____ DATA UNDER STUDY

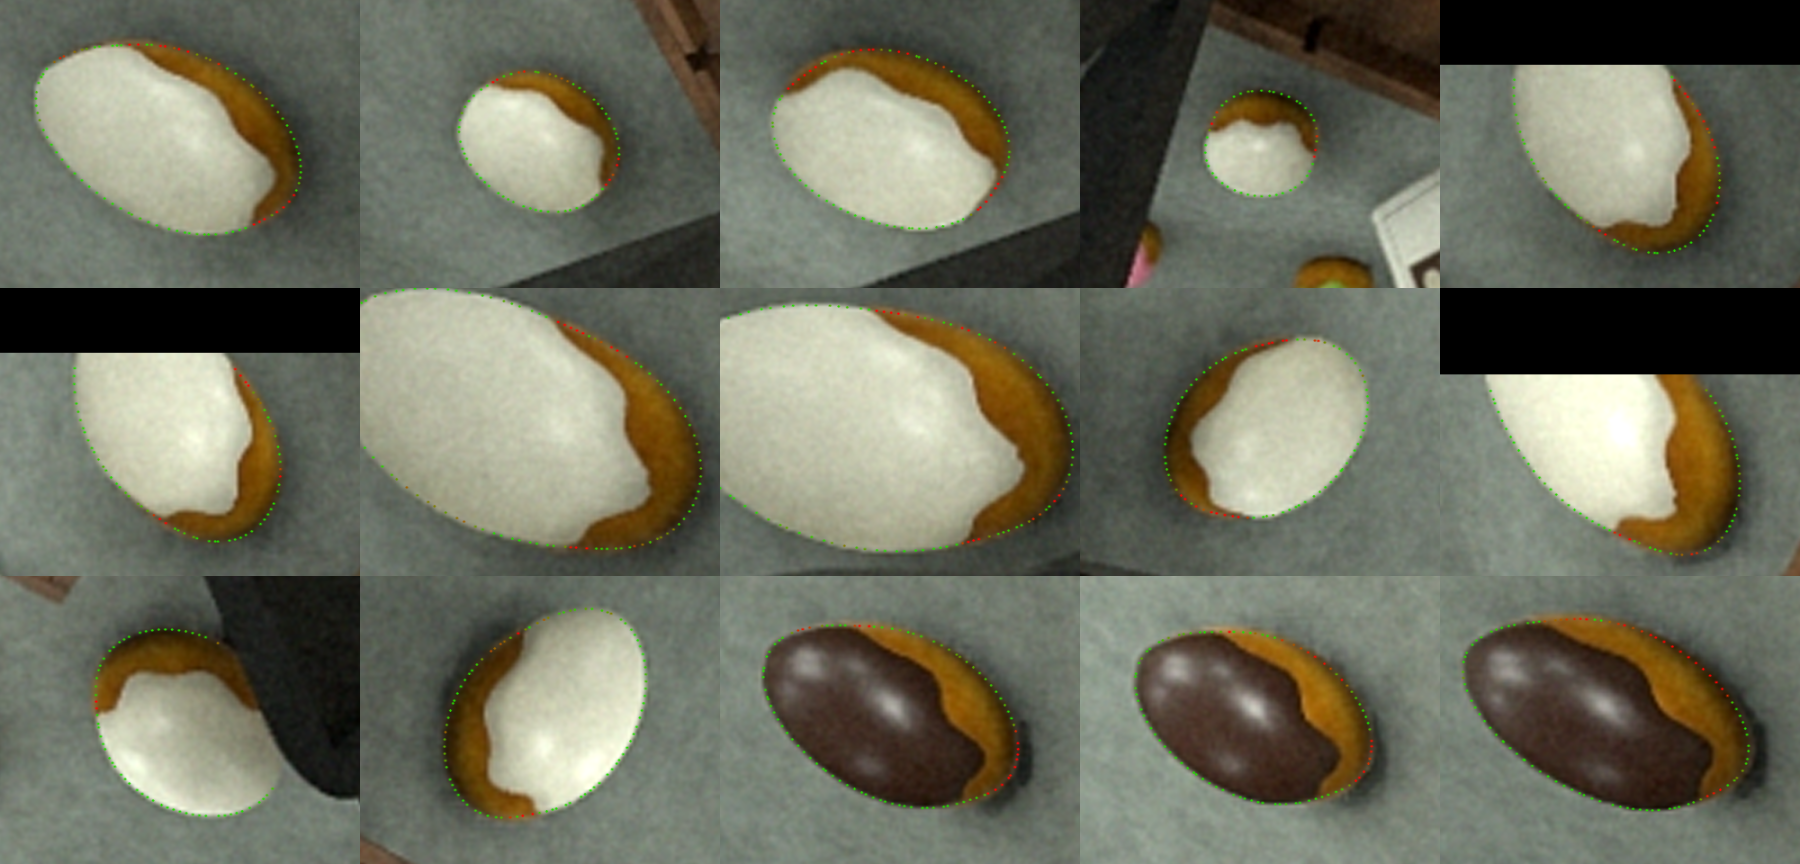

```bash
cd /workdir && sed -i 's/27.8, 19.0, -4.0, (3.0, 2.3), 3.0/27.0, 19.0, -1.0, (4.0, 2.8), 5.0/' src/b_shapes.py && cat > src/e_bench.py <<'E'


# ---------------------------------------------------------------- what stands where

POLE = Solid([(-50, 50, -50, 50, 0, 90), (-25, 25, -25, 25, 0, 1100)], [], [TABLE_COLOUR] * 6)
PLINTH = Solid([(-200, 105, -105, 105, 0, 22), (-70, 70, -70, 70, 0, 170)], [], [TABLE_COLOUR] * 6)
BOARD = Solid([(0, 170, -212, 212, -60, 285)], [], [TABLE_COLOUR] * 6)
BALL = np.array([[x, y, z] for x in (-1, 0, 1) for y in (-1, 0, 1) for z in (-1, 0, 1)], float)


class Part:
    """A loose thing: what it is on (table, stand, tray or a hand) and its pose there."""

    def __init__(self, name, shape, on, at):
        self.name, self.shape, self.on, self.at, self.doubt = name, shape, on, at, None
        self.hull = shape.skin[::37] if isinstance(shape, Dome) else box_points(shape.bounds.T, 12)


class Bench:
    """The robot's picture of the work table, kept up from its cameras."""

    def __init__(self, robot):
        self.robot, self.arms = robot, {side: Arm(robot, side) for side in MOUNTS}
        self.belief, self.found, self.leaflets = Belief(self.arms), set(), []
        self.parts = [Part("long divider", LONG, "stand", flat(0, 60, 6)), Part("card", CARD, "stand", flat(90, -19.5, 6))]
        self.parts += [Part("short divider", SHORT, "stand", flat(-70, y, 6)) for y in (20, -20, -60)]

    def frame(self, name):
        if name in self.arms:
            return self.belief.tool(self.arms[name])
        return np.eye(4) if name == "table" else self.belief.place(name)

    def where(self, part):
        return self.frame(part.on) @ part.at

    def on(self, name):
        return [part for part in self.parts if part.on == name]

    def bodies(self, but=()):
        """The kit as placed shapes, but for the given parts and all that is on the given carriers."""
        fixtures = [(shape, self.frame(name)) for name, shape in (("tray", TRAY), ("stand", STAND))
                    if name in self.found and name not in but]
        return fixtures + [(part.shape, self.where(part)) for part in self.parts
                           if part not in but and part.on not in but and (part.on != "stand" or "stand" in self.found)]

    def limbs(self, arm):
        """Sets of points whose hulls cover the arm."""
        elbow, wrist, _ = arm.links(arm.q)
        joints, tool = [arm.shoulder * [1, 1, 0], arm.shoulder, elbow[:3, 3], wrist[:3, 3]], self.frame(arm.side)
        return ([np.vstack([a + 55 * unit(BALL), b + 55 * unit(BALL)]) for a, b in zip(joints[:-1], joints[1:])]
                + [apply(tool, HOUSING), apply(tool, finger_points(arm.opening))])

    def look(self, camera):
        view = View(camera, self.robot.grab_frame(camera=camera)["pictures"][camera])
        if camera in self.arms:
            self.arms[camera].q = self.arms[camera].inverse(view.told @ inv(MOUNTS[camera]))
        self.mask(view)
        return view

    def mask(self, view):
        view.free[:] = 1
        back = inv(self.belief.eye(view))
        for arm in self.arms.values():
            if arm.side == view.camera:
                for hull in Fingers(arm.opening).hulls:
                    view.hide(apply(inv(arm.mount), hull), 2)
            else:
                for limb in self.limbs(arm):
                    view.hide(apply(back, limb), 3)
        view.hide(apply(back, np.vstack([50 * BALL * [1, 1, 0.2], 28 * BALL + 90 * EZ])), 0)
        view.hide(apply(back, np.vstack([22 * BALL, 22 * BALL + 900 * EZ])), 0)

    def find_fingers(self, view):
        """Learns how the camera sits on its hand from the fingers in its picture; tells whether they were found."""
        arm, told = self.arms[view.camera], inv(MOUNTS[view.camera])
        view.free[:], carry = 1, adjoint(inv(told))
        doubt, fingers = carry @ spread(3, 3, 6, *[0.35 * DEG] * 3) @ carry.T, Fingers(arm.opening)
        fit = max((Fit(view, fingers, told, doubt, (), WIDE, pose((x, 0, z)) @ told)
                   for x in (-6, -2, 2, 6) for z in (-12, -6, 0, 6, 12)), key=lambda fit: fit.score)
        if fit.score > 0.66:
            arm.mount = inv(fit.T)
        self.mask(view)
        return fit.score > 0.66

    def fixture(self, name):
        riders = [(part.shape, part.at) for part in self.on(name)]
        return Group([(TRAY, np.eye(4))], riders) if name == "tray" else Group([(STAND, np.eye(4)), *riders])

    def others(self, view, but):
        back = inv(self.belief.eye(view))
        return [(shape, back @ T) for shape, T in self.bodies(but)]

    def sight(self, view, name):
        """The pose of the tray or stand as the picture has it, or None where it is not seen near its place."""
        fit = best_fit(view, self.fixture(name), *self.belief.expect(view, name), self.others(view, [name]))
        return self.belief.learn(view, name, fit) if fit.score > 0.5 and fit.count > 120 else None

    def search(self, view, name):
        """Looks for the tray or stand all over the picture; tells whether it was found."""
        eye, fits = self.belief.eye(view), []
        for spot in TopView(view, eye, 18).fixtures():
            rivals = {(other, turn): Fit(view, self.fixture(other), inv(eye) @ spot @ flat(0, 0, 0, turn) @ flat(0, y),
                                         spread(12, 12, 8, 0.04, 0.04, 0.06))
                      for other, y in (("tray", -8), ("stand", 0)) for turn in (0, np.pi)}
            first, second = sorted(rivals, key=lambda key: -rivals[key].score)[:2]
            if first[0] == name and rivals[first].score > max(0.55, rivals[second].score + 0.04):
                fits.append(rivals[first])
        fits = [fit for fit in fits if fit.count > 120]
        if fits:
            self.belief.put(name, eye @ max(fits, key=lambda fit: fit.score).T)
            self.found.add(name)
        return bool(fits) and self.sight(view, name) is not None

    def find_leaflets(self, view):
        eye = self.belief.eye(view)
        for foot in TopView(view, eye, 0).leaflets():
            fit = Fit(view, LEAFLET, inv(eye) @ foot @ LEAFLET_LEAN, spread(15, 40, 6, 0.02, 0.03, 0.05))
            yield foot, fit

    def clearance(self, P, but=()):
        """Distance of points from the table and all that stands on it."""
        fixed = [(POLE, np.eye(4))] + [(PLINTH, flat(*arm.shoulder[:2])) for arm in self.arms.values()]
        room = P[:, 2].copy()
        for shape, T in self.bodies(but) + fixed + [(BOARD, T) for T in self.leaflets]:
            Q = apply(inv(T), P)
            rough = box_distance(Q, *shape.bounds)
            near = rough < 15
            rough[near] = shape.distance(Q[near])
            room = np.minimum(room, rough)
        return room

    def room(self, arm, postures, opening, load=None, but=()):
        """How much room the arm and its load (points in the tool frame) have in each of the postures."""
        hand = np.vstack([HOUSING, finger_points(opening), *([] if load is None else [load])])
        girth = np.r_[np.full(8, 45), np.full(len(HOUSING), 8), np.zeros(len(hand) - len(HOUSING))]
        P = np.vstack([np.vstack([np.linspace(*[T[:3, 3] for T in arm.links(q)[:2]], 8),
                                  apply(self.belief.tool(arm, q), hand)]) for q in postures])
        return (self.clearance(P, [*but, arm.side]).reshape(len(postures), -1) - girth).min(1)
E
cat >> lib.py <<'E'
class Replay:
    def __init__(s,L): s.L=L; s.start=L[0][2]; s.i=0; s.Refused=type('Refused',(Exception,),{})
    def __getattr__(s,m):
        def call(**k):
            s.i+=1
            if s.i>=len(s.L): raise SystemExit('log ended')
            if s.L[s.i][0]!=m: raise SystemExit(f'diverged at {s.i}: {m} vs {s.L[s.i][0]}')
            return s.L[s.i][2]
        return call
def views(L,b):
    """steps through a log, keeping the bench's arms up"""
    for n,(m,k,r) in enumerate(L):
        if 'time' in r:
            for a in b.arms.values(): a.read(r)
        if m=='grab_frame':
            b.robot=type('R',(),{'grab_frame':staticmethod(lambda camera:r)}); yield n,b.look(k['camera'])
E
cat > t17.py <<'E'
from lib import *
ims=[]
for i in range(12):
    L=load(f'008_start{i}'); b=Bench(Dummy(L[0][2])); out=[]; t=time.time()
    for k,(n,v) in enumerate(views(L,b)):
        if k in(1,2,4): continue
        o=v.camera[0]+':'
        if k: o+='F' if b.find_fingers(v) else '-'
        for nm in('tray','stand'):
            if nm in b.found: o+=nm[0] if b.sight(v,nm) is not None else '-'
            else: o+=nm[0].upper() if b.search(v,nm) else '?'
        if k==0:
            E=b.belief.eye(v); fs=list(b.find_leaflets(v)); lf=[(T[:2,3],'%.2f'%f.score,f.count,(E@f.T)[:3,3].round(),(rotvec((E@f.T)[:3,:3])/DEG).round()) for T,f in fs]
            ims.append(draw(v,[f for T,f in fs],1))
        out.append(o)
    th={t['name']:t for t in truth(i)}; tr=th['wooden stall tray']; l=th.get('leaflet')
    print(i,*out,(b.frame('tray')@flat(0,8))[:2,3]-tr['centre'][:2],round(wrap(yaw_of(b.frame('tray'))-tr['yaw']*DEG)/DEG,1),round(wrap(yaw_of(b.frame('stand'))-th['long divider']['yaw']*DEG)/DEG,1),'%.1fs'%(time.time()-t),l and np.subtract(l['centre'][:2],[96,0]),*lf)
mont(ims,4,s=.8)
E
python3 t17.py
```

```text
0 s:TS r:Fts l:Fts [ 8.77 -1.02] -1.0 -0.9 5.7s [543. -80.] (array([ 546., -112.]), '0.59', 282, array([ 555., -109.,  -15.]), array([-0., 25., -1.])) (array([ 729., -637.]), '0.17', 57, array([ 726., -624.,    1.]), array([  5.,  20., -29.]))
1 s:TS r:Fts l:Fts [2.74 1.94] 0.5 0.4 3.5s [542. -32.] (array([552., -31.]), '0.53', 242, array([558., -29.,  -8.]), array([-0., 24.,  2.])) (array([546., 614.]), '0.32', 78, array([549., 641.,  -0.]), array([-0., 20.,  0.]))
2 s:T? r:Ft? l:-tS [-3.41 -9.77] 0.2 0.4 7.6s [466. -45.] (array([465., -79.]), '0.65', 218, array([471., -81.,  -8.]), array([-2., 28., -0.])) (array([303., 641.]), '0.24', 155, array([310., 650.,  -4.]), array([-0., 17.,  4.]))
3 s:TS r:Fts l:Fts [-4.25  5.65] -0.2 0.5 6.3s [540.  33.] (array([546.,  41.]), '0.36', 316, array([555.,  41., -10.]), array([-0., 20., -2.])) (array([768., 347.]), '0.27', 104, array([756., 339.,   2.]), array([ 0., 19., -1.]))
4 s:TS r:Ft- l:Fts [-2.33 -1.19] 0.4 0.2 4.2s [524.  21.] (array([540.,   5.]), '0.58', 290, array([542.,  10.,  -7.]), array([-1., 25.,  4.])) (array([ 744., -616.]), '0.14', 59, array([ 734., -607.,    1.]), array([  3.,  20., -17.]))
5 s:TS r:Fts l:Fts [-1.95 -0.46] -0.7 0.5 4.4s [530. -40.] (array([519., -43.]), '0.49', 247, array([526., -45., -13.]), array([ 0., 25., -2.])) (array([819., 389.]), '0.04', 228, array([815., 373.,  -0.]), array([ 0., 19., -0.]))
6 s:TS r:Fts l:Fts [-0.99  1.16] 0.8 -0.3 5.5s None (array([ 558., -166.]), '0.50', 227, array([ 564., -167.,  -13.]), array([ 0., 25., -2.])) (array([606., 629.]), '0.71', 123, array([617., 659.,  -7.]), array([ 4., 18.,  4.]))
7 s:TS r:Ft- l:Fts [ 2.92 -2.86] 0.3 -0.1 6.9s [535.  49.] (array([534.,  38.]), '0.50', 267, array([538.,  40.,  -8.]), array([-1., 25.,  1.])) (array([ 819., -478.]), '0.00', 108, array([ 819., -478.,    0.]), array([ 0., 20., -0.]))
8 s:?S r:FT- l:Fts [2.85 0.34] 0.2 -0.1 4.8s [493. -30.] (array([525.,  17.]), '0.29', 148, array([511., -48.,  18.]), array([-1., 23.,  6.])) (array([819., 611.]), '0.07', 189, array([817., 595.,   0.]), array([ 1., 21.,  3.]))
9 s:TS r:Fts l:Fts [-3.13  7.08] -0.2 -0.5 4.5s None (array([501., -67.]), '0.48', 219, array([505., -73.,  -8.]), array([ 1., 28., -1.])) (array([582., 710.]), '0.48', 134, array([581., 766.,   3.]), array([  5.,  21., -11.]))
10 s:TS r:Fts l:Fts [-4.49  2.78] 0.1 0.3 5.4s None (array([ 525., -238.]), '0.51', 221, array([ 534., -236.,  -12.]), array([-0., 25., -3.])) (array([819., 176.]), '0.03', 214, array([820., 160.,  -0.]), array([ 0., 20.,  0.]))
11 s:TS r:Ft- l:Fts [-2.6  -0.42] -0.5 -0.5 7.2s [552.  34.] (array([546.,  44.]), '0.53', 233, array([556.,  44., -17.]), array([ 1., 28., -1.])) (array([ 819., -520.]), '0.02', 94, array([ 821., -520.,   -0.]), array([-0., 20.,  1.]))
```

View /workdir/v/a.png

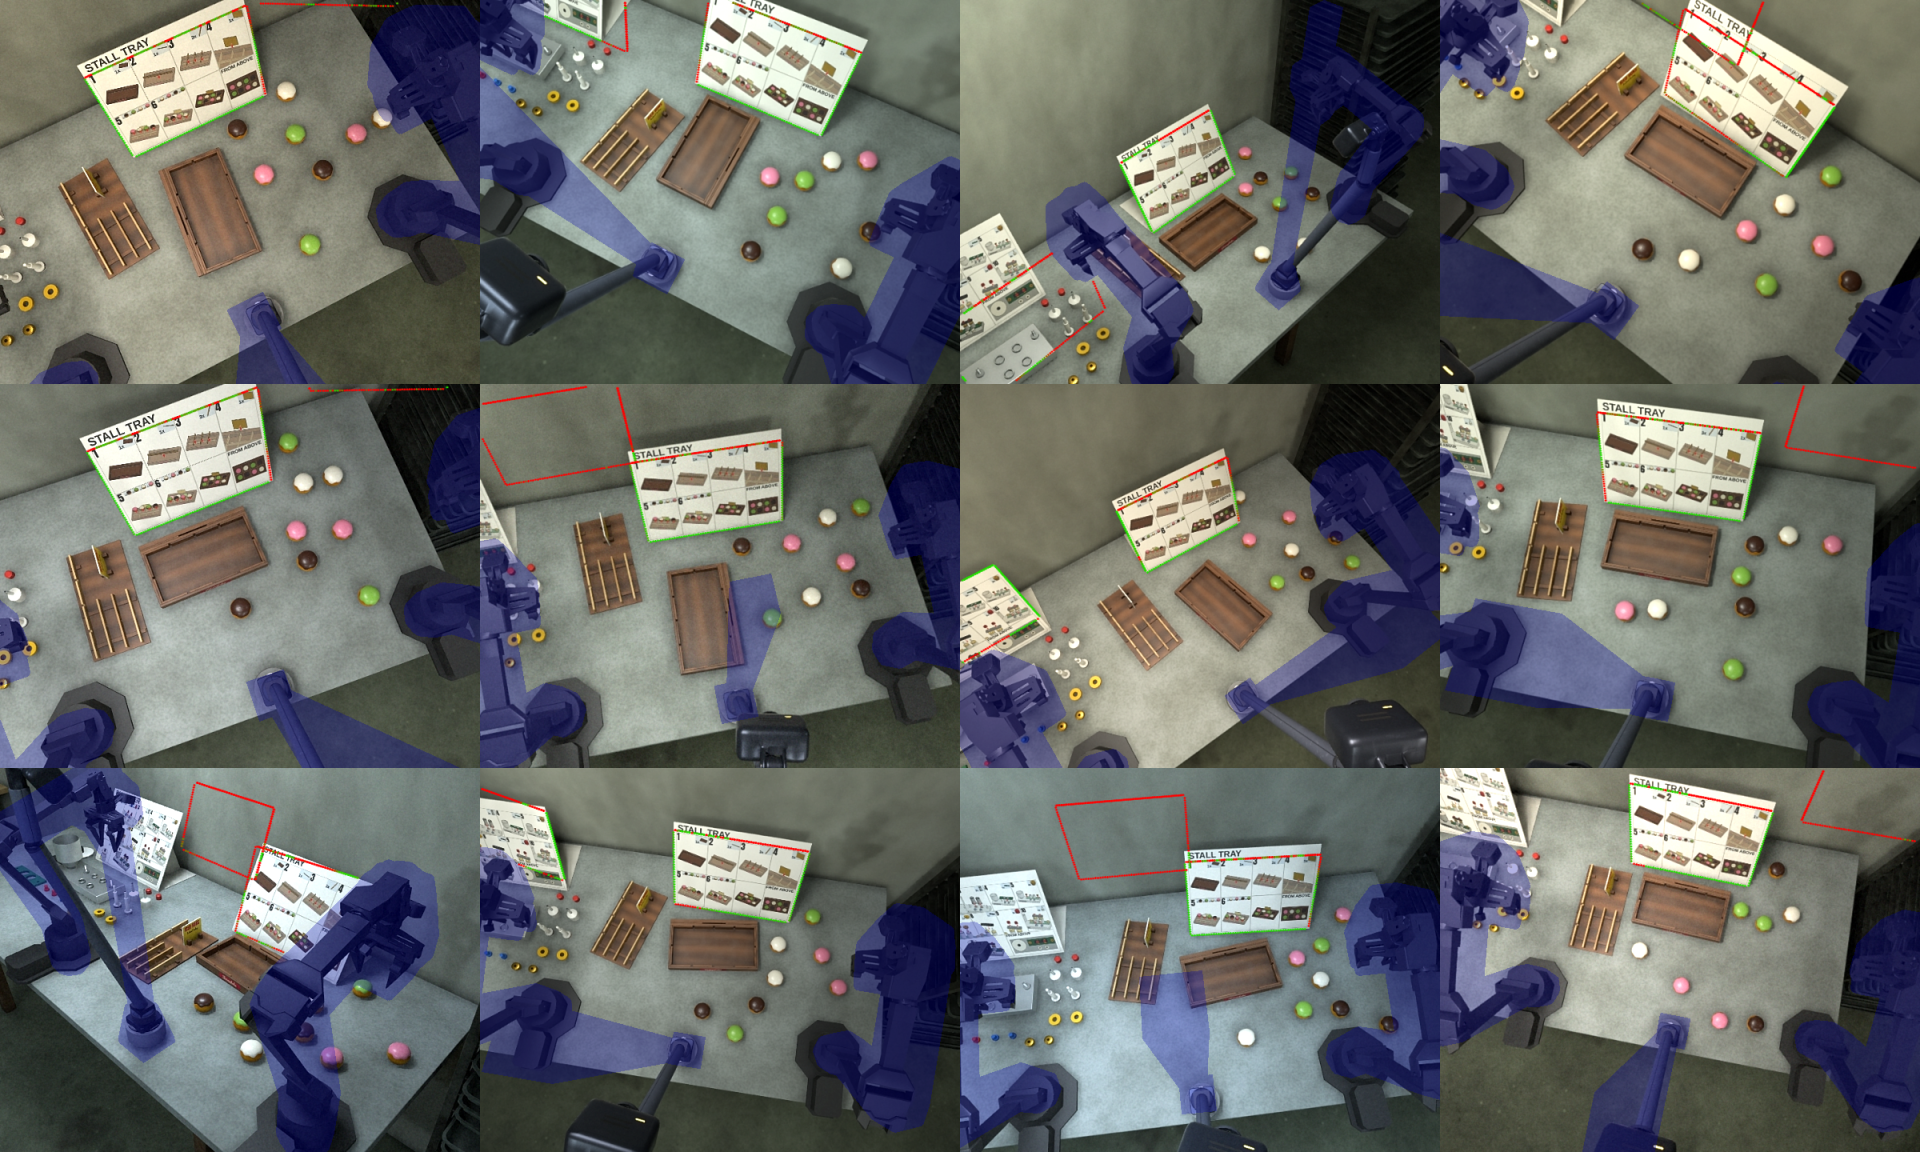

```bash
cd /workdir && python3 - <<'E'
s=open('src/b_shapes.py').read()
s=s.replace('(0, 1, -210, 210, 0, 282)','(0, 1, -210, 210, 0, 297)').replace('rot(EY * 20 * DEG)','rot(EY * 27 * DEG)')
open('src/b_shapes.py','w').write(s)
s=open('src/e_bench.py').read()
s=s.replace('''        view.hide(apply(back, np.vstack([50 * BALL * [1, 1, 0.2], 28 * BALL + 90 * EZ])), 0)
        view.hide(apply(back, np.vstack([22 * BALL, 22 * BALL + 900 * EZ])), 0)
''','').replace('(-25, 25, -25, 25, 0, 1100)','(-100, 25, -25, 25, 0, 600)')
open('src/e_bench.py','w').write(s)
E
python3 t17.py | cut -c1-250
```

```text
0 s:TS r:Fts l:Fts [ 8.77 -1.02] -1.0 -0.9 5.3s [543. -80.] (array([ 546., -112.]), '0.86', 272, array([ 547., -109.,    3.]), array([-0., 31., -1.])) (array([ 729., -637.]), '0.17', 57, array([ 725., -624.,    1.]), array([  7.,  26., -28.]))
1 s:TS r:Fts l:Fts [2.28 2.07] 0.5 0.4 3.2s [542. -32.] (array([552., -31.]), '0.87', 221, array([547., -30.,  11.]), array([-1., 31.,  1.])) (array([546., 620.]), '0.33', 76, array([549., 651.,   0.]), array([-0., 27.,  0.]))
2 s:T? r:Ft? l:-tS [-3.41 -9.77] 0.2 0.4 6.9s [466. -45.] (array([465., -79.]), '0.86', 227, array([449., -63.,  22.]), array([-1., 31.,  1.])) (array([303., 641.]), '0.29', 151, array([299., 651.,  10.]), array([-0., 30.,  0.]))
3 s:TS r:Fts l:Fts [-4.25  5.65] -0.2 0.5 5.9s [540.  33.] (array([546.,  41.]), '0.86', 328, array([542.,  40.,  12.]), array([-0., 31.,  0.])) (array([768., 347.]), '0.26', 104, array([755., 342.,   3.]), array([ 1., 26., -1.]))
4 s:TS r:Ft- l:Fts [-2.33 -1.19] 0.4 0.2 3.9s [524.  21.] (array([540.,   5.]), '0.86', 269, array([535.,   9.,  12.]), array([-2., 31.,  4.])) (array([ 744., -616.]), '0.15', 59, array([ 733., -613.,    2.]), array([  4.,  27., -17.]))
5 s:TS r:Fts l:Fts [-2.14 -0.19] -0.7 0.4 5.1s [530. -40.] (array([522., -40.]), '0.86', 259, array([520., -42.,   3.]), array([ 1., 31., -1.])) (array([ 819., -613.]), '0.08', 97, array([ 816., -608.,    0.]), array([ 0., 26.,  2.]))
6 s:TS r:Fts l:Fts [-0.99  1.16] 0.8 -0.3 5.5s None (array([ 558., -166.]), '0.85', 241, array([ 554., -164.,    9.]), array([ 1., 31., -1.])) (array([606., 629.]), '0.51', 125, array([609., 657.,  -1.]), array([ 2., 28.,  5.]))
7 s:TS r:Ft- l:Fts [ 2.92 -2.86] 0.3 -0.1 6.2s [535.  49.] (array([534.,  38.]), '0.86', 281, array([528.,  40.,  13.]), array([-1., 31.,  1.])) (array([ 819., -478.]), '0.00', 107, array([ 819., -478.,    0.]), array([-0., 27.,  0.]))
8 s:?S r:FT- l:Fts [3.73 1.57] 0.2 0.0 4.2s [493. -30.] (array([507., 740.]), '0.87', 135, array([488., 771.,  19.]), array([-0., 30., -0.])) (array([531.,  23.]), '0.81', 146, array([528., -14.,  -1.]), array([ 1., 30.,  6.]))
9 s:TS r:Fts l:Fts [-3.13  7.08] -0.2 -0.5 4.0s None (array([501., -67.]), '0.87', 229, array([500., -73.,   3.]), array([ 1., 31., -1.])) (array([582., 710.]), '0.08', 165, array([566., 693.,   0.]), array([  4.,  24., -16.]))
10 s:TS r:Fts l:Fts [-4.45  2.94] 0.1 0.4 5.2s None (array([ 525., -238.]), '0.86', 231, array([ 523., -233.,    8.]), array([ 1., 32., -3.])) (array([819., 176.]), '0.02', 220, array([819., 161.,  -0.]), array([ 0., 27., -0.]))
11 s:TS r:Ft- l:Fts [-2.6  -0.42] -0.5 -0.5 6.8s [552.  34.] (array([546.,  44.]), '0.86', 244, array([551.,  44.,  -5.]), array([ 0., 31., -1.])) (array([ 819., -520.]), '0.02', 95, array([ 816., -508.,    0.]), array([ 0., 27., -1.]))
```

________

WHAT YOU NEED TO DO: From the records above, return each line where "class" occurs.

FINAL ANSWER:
class Part:
class Bench:
class Replay:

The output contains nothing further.